The BCB method and the conventional method were concordant in most cases. However, in some cases different microbiological agents were identified comparing the two methods. This finding may indicate a higher sensitivity of the BCB method for detection of polymicrobial samples, since a higher number of species was found in samples sub-cultured from positive BCBs (Additional file 3). This result is similar to the report by Velay et al. [22] using the BACTEC BCB system. In cases where the methods yielded different microorganism(s), discrepancies were analyzed (when possible) by comparing the results obtained from other samples belonging to the same patient and/or by the presence of a virulent bacterium (e.g. S. aureus). We conclude that in most of the cases, use of the BCB method was more accurate.

There are certain disadvantages using BCBs, e.g. cost of BCBs, cost of waste disposal and capacity problems [6, 26]. There is also a contamination risk when inoculating the homogenized material and horse blood into the bottles, and careful manipulation should be applied.

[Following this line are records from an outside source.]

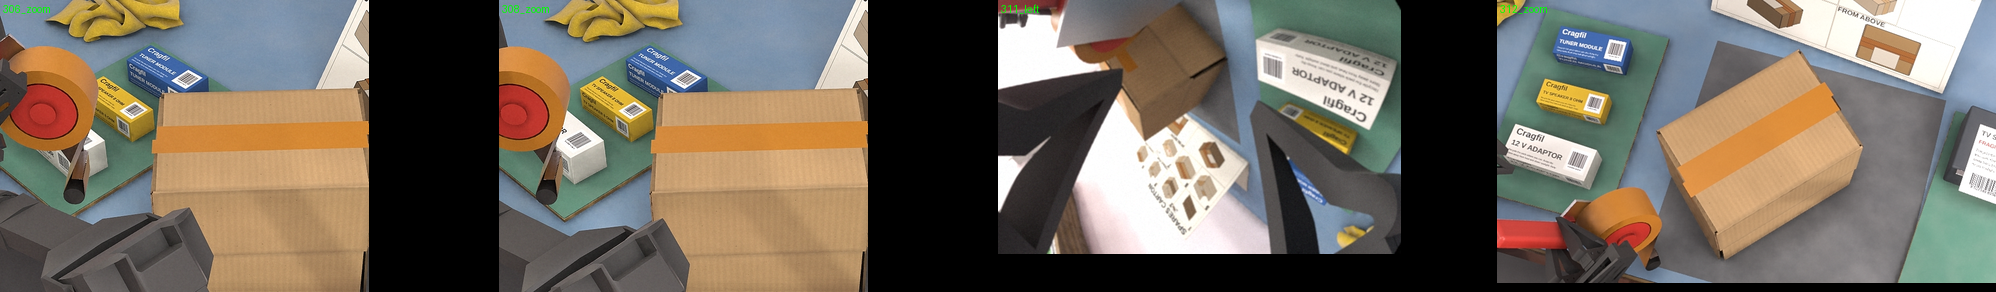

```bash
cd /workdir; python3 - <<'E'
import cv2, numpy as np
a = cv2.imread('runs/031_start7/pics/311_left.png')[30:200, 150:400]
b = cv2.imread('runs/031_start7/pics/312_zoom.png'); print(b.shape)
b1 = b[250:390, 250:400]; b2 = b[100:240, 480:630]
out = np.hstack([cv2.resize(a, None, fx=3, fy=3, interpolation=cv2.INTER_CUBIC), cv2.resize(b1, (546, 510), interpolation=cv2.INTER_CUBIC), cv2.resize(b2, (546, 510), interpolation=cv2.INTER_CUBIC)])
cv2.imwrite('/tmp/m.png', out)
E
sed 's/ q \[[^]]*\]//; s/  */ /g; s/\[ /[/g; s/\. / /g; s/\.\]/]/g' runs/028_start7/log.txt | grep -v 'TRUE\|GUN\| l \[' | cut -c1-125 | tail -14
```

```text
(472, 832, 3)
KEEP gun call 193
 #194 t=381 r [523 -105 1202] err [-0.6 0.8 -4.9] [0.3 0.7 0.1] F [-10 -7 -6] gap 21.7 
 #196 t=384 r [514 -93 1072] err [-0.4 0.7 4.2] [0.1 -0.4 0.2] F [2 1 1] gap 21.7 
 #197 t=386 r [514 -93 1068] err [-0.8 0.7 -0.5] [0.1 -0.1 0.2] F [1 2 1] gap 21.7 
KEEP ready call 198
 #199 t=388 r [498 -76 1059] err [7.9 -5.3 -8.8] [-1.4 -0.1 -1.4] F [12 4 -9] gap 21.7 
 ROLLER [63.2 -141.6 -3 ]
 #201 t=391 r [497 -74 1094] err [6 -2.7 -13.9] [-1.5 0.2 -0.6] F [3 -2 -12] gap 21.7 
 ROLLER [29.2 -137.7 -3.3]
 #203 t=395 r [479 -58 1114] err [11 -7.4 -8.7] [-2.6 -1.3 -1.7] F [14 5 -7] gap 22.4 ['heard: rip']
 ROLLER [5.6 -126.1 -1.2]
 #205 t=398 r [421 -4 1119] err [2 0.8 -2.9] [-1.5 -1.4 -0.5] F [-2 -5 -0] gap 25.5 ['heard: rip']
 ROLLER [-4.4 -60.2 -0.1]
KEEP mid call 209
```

Our study had some technical limitations. (1) Low total number of clinical samples collected (n = 158) and limited number of samples per patient (mean 2.5); (2) Limited clinical data about the patients making it difficult to define a sample selection criterion to distinguish between true PJI and contaminations; (3) the inoculum volume for the BCB (1 mL) was ten times higher than that inoculated onto the agar plates (0,1 mL) which could partially explain the faster detection rate observed with the BCB method, and (4) As for the time of detection, comparative studies of this type contain a bias related to the reading frequency which differed between the two methods. In the BCB method, reading was done automatically every 10 min, whereas in the conventional method, reading was performed manually only once daily to comply with local laboratory practice. This confirms the utility and advantages of the BCB Virtuo system, including automatization, mechanical loading and unloading of bottles, faster detection of microorganisms present in the samples, minimizing the risk of contamination, in addition to reduce labor requirements in the clinical laboratory [23].

Conclusion

In summary, we present a laboratory procedure that may be an important tool in the diagnosis of PJI. We recommend using the BacT/ALERT® BCB system for culturing periprosthetic tissue as a laboratory procedure that can reliably and rapidly detect bacteria commonly found in PJI, thus facilitating early clinical decision making.